Todavia, ao longo dos ensaios, ele parece renunciar sua própria crença. “Perversamente, a suposta natureza democrática da praga se mostra supervalorizada”, ele escreve ao abordar a desigualdade na mortalidade nos Estados Unidos.

Em outro, “Desdém como um vírus” (o vírus do desdém), ela destaca a distinção entre os poderosos e os inúteis. “Diante do desdém, você é algo menos do que uma pessoa inteira, não exatamente um cidadão. Digamos 3 quintos disso. Você é um estatístico. Uma perda calculada. ”

Em outubro de 2021, é impossível reler “Intimações” sem olhar para o Brasil, numa época em que aparecem sinais de uma volta a alguma normalidade. A iniciar pela falta de humildade do presidente, que chamou a Covid-19 de “gripezinha” e não se vacinou, pois seu “índice de anticorpos está lá em cima”.

Temos quase 600.000 mortos e repetidamente provamos que não há quase nada de democrático na crise brasileira. Em território nacional, a letalidade era maior entre os não brancos e os de menor escolaridade, muitos não podiam praticar o distanciamento social e a fome disparou.
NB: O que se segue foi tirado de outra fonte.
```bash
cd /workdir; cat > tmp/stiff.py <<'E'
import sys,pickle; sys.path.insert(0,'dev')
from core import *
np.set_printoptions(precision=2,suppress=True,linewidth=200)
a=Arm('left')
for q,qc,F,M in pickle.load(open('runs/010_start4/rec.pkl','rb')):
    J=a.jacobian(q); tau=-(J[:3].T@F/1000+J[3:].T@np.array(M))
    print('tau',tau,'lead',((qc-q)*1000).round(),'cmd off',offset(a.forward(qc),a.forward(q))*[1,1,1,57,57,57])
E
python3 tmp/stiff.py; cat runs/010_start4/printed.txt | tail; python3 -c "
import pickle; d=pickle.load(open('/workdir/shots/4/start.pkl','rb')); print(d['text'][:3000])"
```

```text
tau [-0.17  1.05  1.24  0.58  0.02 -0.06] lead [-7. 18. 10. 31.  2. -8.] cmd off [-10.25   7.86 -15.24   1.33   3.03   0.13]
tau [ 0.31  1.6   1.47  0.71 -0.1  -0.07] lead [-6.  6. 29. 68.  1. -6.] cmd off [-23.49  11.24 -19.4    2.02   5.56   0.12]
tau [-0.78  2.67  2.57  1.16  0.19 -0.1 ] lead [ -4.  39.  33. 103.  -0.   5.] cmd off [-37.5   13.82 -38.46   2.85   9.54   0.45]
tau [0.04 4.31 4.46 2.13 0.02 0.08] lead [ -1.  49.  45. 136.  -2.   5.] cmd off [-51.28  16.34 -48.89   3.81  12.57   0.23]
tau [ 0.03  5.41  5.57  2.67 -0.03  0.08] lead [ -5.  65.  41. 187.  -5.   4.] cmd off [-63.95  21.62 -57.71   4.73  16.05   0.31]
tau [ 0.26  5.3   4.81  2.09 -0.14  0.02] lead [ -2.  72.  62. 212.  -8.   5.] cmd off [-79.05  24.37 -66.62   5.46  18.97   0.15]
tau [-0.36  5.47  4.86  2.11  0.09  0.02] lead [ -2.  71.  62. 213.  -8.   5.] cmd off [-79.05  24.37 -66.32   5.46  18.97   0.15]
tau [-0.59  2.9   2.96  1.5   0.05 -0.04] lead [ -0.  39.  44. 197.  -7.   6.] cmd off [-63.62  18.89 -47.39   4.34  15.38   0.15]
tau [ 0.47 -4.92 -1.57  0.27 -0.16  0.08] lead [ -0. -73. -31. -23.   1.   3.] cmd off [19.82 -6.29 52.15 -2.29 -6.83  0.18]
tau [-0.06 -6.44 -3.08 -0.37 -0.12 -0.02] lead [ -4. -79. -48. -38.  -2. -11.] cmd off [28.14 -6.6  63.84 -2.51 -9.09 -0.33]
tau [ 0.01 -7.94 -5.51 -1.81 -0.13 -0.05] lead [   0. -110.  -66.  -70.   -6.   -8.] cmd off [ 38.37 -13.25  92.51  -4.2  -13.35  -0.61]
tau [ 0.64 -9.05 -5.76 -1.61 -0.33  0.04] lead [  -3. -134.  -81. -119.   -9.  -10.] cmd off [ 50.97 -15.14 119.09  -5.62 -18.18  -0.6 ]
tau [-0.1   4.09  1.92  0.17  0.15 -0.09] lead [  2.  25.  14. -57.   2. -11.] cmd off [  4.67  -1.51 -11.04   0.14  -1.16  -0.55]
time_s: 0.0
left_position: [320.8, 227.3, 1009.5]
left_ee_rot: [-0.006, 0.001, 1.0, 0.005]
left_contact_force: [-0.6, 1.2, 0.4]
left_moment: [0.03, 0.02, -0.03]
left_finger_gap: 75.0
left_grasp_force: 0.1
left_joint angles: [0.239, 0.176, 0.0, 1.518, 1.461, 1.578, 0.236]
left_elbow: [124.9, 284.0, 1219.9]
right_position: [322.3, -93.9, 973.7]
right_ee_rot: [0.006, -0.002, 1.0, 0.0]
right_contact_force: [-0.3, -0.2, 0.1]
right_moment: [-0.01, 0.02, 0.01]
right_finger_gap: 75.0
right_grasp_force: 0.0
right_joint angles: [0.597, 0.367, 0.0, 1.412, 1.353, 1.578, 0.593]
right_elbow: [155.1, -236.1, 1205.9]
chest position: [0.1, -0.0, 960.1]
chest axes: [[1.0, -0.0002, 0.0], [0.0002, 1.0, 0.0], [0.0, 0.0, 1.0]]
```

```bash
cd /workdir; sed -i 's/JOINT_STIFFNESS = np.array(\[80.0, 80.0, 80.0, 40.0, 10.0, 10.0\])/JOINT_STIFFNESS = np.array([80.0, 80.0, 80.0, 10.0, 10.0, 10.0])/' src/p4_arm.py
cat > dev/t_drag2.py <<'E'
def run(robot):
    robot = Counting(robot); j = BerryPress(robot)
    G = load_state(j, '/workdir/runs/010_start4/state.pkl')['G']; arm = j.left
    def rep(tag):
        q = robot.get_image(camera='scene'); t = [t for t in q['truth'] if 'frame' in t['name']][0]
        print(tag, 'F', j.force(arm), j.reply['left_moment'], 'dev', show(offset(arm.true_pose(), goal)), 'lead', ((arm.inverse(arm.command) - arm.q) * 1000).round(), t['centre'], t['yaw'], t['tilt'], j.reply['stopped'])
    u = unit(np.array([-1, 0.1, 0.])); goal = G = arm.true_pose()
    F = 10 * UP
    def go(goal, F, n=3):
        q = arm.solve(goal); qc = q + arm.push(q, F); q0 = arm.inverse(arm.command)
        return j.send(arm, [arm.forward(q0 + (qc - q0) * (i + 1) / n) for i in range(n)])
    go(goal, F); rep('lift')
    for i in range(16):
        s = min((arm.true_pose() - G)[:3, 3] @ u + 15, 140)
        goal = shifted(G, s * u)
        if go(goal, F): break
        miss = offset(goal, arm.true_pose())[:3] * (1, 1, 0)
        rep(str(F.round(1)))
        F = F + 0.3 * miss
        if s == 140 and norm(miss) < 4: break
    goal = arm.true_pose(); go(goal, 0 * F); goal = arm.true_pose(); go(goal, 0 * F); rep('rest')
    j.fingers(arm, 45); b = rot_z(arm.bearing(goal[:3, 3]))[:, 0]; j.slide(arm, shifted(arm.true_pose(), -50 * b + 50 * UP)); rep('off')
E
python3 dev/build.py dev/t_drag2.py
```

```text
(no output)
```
Agora, a projeção é de que as consequências econômicas e sociais sejam duradouras – o desemprego, por exemplo, sozinho deve retornar aos níveis anteriores à crise em 2023.

E este relatório Folha lembre-se que o cenário anterior não era mais motivo de comemoração: o índice de miséria aumentou desde 2015 – 27,4 milhões vivem hoje com menos de R $ 261 por mês.
Smith relata que em 1945, no final da Segunda Guerra Mundial, ninguém queria voltar à velha vida, exceto para ressuscitar os mortos: “O desastre exigia um novo amanhecer. E sozinho uma nova forma de pensar pode levar a isso ”.

Em 2021, uma melhora real pós-pandêmica ainda exigirá uma postura radicalmente diferente da que foi vista em Brasília até agora.